The DOL’s Final Rule includes the following clarifications:

  • Reaffirms an “economic reality” test to determine whether an individual is in business for themselves (independent contractor) or is economically dependent on a potential employer for work (FLSA employee). 
  • Identifies and explains two “core factors” that are most probative to the question of whether a worker is economically dependent on someone else’s business or is in business for themselves:
    • The nature and degree of control over the work.
    • The worker’s opportunity for profit or loss based on initiative and/or investment.
  • Identifies three other factors that may serve as additional guideposts in the analysis, particularly when the two core factors do not point to the same classification. The factors are:
    • The amount of skill required for the work.
    • The degree of permanence of the working relationship between the worker and the potential employer.
    • Whether the work is part of an integrated unit of production.
  • The actual practice of the worker and the potential employer is more relevant than what may be contractually or theoretically possible.
  • Provides six fact-specific examples applying the factors.
Ed Brown, public domain, via Wikimedia Commons

The U.S. Department of Labor has announced a final rule meant to clarify the status of independent contractors under the Fair Labor Standards Act.

“Streamlining and clarifying the test to identify independent contractors will reduce worker misclassification, reduce litigation, increase efficiency, and increase job satisfaction and flexibility,” said Wage and Hour Division Administrator Cheryl Stanton.

“The rule we announced today continues our work to simplify the compliance landscape for businesses and to improve conditions for workers. The real-life examples included in the rule provide even greater clarity for the workforce.”

The rule takes effect on March 8.

Misclassification Debate

The ruling was set into motion after a slew of misclassification issues in the past few years. In fact, in September of 2019, the National Labor Relations Board has determined that the misclassification of employees as independent contractors does not violate the National Labor Relations Act.

Enacted in 1935, the NLRA was created for the purpose of protecting employer and employee rights, including workers’ rights to organize and engage in collective bargaining. Additionally, the United States government also uses the act to prevent private employers from conducting harmful labor and management practices to its workers.

According to an NLRB news report, the board requested a briefing on the issue regarding a case involving Velox Express, Inc. in February 2018, where Velox was accused of being in violation of labor laws within the transportation industry.

Applying a decision made from a previous case—SuperShuttle DFW, Inc., 367 NLRB No. 75 (2019)—which found that workers were employees and not independent contractors, and ultimately protected by the NLRA, it determined that the misclassification of employees as independent contractors did not violate the act itself.

The decision was received after reviewing briefs filed by the general counsel, respondent, charging party and 13 additional briefs received from 28 others.

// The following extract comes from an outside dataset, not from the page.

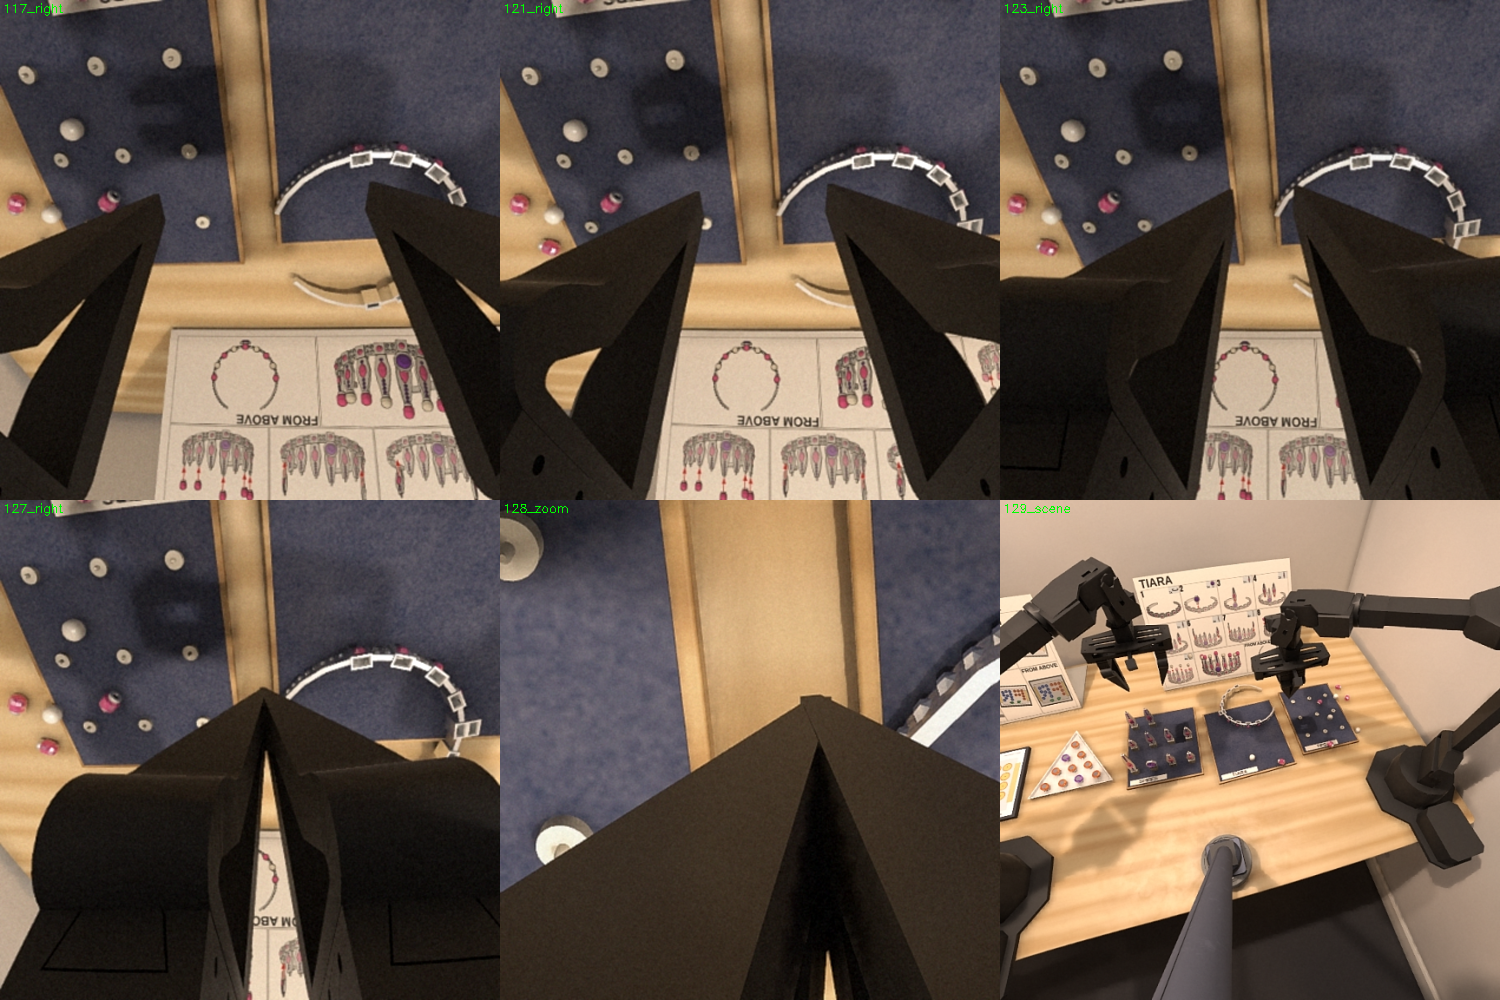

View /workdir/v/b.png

However, stated in the agency’s report, “Based on that determination, it held that the employer violated the NLRA when it discharged one of these employees for bringing to management’s attention group complaints about the way the employer was treating its workers. The board majority held, however, that the employer’s misclassification of its employees as independent contractors was not a separate violation.”

In California

Around the time of this decision, California Gov. Gavin Newsom signed into law Assembly Bill 5, which aims to reduce instances of worker misclassification as independent contractors.

AB 5 adds a section to the state’s Labor Code, pulling from a 2018 decision in the Superior Court of Los Angeles, which relied on a test commonly known as the “ABC test” to establish whether or not a worker is an independent contractor.

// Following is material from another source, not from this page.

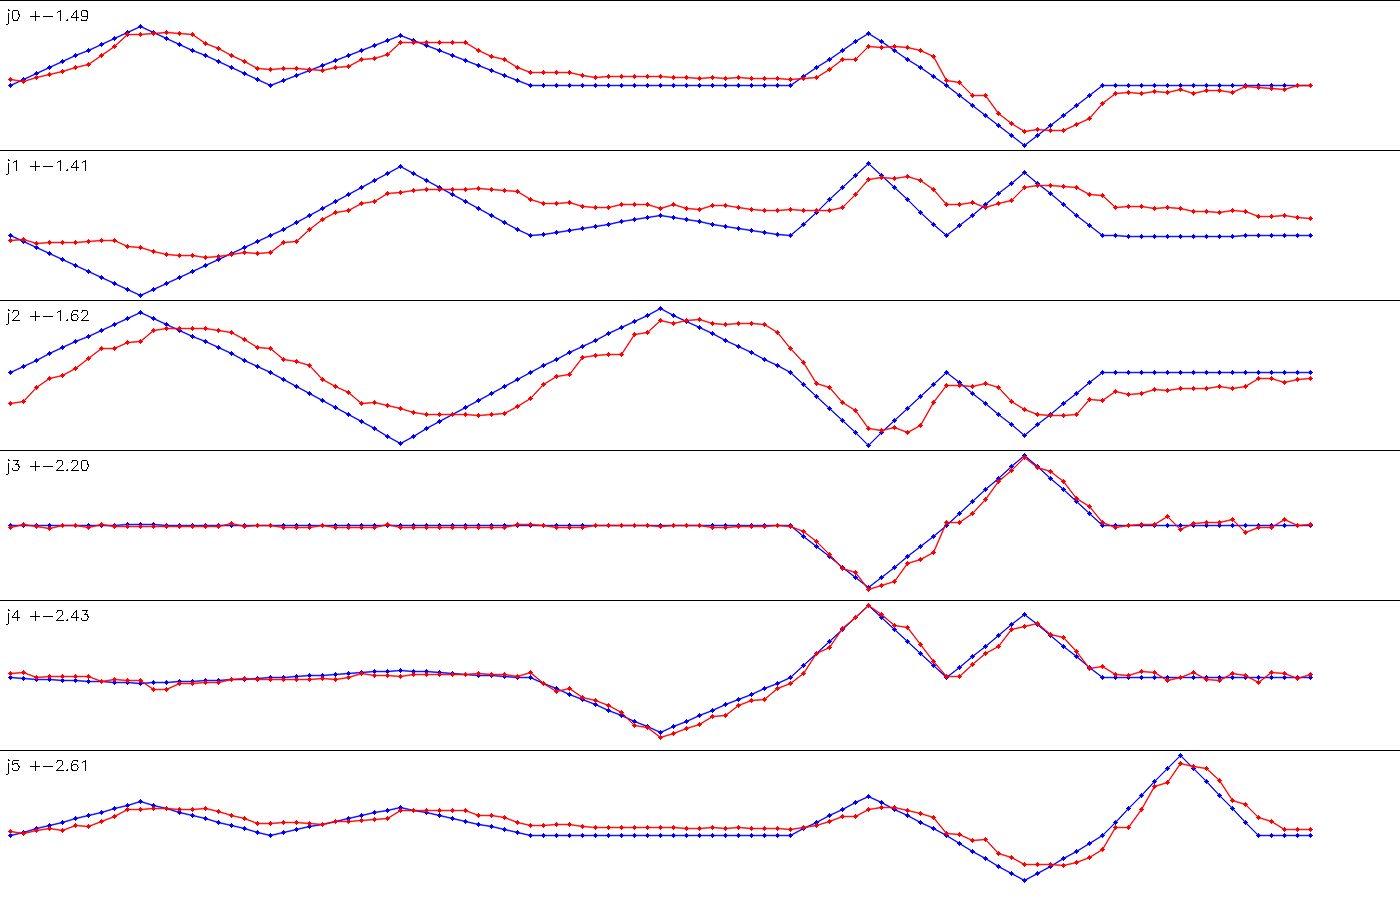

The bill had been amended some months after its introduction after a report was released from the University of California Berkeley Labor Center, which found that construction workers were one of three occupations—along with truck drivers and janitorial workers—in the state routinely misclassified as independent contractors.

Berkeley used a 2000 study by the U.S. Department of Labor and a 2011 report by the Economic Roundtable. According to those studies, the construction industry has the highest rate of misclassification nationally and that misclassification most commonly occurs in the “specialty trades and hands-on construction occupations, especially among workers whose occupation is carpet installer, laborer, painter, or construction helper.”

The legislation pulls from the Dynamex Operations West Inc. v. Superior Court of Los Angeles case, which implemented the ABC test, which says that someone is an employee if a company controls what they do, if their work is linked to a company’s primary business and if they do not have an independent business performing that work.

AB 5 codifies that test, with some exceptions, though many groups are pushing for more.

One such exception was made for the construction industry. For instance, subcontractors with a state license are exempt from the “B” portion of the ABC test, which requires that independent contractors offer services that are outside of the hiring contractor’s normal scope of work. Technically, general contractors could do the work they’re outsourcing, but this exemption preserves the contractor-subcontractor relationship.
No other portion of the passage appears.